In addition to our own research, WXXI News has been referring to numerous previous studies and research initiatives regarding teacher diversity and the impact on students. Here’s a list of some of that research.
Ana Maria Villegas and Jacqueline Jordan Irvine at Montclair State University put together the most comprehensive review of previous studies we have yet encountered. They broke down the previous research by category and found that more teacher diversity has measurable impacts on students of color. In particular, it positively affects their test scores while also impacting graduation and incarceration rates. Villegas and Irvine found that there have been concerns regarding the lack of diversity’s effects on white students for decades. However, those concerns are difficult to measure in studies. In other words, they found a great deal of concern that white students who don’t encounter teachers of color will be negatively affected; however, there isn’t much research to support this concern. But that doesn’t mean the concern isn’t valid; it’s more difficult to test.
http://www.montclair.edu/profilepages/media/439/user/Villegas_%26_Irvine--2010.pdf
This next paper evaluates the test score data from Tennessee's Project STAR class-size experiment, which randomly matched students and teachers within participating schools. Empirical results based on these data confirm that the racial pairings of students and teachers in this experiment were independently given. Models of student achievement indicate that a one-year assignment to an own-race teacher significantly increased the math and reading achievement of both black and white students by roughly three to four percentile points.

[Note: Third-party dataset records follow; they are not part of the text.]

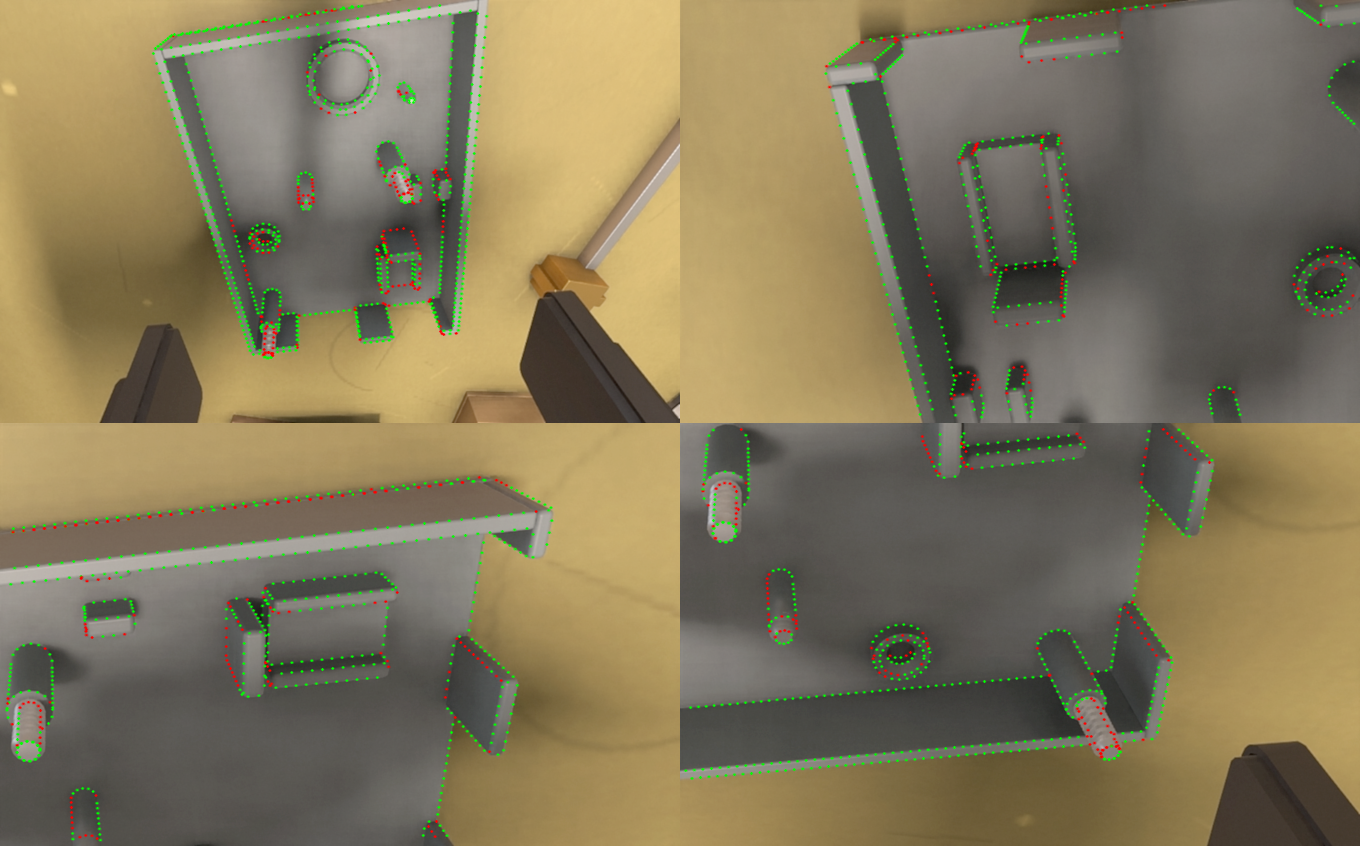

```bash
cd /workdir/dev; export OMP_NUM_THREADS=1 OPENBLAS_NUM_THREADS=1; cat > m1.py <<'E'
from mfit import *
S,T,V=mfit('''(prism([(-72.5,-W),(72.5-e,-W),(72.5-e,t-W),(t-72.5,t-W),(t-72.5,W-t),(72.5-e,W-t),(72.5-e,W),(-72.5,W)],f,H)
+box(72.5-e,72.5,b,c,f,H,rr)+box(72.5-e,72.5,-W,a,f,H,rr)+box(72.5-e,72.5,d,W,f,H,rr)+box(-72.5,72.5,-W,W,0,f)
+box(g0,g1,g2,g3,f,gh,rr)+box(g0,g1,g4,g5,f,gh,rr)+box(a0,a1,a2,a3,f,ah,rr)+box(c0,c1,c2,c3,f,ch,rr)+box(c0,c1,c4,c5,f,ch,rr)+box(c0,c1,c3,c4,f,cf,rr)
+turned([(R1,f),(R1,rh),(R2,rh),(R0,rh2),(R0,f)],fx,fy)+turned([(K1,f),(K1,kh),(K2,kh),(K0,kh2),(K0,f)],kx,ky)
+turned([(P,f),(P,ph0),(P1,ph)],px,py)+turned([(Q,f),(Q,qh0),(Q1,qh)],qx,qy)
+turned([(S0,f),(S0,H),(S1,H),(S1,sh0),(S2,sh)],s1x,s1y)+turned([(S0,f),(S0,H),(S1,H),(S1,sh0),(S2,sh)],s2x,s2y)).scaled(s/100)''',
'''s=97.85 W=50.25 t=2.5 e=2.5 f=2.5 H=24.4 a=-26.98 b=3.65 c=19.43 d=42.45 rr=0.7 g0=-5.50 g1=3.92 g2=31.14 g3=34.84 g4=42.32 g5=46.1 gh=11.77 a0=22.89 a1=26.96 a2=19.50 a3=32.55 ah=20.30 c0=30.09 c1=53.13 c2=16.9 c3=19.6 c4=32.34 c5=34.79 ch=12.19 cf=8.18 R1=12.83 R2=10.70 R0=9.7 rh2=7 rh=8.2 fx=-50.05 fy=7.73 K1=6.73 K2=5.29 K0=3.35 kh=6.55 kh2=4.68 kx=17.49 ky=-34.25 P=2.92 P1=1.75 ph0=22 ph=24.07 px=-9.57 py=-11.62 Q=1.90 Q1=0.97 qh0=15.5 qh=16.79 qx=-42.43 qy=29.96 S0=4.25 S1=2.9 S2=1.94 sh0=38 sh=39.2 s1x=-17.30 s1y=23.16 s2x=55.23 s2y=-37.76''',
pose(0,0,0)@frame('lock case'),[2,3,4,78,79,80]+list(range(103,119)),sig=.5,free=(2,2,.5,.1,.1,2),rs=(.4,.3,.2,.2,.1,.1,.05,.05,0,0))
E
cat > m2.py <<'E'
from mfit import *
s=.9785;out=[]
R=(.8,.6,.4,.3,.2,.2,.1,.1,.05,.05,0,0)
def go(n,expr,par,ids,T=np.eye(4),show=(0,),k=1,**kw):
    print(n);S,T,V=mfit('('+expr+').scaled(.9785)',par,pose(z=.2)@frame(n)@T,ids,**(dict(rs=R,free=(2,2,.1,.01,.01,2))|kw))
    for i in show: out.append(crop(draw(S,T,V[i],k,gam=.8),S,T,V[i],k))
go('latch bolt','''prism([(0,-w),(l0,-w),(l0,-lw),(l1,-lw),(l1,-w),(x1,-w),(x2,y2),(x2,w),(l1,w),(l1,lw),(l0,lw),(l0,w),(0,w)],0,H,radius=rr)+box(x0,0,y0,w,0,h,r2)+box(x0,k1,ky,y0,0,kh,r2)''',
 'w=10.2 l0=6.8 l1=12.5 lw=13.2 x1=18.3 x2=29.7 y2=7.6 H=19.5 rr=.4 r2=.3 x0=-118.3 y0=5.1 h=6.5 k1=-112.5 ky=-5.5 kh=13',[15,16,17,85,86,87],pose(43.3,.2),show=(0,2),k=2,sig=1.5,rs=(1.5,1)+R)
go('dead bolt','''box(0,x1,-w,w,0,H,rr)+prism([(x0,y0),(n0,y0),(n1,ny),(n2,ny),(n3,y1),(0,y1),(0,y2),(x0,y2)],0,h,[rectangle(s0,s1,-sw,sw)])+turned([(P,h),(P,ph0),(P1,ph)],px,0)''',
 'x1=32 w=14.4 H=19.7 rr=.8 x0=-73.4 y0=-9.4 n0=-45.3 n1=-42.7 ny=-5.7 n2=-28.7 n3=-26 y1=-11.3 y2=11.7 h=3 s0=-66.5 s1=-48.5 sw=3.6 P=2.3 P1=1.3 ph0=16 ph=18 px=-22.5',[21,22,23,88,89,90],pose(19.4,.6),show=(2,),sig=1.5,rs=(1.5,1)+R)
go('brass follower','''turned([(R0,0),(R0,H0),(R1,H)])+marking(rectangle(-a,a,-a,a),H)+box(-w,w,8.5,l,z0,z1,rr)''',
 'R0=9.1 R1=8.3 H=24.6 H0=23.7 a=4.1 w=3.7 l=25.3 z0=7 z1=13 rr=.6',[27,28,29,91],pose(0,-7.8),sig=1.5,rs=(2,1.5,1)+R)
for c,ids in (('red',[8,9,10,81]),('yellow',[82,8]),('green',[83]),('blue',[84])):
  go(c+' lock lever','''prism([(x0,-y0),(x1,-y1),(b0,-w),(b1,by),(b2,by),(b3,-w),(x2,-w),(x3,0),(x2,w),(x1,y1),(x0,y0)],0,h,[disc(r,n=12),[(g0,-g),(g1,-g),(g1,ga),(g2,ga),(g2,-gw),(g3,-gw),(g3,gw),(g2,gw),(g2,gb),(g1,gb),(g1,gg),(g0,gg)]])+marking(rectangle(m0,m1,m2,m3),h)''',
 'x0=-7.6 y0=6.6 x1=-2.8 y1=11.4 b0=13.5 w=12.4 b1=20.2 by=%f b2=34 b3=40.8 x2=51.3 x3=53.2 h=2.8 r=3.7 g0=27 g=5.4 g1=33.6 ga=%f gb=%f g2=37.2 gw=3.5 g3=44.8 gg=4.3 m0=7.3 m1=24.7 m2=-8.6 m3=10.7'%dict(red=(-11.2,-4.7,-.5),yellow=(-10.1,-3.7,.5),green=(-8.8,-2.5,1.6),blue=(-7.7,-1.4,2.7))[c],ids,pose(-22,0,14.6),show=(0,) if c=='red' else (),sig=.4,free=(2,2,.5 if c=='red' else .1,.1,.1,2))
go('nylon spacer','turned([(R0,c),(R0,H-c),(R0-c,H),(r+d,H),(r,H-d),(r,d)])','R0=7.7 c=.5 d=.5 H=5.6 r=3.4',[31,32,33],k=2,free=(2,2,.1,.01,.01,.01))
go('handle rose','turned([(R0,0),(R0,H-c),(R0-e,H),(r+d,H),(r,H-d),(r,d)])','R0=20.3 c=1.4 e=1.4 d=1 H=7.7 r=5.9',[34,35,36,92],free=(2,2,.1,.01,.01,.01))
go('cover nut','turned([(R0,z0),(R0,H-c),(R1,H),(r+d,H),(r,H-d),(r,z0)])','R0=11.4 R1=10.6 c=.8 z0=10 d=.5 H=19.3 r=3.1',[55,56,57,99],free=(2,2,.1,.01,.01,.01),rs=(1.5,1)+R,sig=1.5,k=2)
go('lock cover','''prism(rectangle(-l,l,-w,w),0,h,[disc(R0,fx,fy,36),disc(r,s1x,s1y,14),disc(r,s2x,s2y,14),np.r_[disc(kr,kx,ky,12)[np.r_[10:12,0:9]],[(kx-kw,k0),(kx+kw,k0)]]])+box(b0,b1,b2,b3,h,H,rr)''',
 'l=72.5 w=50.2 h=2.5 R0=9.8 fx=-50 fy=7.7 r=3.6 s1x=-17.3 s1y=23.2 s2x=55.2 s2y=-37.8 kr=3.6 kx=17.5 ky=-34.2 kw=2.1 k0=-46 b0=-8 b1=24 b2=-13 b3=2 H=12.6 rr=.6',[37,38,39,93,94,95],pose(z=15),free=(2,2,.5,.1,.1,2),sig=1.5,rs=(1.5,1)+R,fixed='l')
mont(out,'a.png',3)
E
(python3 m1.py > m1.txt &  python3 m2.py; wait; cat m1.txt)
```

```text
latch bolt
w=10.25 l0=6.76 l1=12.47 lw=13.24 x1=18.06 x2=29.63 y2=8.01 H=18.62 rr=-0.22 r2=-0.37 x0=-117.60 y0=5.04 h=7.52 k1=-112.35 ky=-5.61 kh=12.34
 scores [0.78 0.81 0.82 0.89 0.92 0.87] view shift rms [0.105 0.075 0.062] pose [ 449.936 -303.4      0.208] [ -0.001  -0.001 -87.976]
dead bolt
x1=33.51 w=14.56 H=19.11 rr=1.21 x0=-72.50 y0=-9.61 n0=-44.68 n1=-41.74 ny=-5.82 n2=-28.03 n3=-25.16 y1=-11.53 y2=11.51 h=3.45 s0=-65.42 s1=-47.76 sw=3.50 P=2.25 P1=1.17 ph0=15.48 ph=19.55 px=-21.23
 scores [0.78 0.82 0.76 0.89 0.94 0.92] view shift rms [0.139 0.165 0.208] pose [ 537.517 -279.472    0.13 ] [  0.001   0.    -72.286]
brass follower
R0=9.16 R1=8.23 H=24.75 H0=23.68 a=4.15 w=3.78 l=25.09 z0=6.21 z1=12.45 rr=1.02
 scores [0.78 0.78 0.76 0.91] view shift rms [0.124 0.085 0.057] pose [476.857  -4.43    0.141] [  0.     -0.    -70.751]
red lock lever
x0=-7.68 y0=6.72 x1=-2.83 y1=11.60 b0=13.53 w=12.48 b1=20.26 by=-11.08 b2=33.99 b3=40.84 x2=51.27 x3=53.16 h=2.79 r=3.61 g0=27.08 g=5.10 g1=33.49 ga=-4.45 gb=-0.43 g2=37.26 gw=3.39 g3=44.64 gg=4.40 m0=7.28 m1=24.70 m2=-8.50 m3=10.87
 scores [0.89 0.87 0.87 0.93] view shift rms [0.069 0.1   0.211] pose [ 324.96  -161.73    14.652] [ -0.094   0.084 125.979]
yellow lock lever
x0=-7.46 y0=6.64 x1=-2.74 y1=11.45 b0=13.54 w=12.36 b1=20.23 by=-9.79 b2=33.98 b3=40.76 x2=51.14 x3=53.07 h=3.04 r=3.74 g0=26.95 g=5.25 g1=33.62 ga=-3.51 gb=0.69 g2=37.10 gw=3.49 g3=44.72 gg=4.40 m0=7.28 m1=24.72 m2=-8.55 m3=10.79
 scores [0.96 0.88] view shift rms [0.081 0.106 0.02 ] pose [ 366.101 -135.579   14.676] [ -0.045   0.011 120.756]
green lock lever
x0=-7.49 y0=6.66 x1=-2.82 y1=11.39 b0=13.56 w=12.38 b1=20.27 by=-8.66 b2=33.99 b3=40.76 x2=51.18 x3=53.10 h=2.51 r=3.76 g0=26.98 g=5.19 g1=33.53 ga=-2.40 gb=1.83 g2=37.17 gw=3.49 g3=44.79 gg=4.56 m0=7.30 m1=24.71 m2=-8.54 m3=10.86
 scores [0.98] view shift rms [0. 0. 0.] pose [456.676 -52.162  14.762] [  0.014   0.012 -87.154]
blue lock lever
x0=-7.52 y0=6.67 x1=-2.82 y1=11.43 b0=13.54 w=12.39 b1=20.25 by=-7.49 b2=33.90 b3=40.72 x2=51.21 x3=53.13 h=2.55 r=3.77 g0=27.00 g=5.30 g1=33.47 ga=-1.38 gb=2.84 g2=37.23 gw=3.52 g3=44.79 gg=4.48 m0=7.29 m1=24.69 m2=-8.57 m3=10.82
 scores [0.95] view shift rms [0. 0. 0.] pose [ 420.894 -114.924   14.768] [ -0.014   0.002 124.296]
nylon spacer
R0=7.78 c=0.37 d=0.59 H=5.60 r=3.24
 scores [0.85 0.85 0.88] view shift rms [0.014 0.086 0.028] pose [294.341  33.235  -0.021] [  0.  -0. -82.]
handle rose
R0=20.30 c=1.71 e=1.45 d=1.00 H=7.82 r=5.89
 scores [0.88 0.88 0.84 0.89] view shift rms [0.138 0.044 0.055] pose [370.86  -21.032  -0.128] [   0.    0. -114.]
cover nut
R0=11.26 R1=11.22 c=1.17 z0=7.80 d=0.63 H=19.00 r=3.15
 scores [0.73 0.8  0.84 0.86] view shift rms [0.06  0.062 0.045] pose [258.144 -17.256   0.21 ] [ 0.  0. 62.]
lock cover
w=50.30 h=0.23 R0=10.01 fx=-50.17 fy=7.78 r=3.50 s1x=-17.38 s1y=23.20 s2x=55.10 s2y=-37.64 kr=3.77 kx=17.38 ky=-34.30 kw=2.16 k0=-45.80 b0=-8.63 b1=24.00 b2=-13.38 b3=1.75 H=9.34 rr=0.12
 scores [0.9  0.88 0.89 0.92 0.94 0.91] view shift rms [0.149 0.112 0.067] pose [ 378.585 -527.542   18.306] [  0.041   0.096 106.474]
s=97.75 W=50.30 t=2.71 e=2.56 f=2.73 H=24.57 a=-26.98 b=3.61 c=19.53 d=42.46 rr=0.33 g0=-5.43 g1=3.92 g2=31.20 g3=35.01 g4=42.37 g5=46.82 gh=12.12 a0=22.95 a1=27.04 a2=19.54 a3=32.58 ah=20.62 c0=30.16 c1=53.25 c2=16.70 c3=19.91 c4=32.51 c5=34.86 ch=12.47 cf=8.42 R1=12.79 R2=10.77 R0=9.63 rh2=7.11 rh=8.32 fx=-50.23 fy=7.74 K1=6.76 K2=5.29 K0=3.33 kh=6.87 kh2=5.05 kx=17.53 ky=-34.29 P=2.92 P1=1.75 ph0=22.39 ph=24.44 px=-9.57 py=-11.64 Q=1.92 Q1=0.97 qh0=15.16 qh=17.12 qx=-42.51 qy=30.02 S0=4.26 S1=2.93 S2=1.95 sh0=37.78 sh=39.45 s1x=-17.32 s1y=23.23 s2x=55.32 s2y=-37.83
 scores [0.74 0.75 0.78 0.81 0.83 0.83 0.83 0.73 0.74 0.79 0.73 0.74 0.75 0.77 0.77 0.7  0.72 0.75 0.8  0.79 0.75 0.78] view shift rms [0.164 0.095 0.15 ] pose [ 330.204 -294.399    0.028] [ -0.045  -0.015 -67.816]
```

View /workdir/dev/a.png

Published: Dee, Thomas S. “Teachers, Race and Student Achievement in a Randomized Experiment."The Review of Economics and Statistics 86, 1 (February 2004): 195-210.
Educators, administrators and policymakers focus much attention on closing the achievement gap, and this next research project looked at what the authors call “student-teacher ethnic matching.” Here’s the main takeaway: A student having at least one teacher who ethnically matched themselves between kindergarten and fifth grade had a significant impact on mathematics achievement.
http://uex.sagepub.com/content/46/6/1280.abstract
Next, a study that examines whether a greater number of ethnic minorities has an impact on effective governance and market competitiveness. The answer: yes, but not uniformly.
http://aas.sagepub.com/content/39/4/497.refs
The Albert Shanker Institute has been tracking diversity in urban school teaching populations, and found that African-Americans are most under-represented. There’s a lot more here to digest, but the report is now several years old.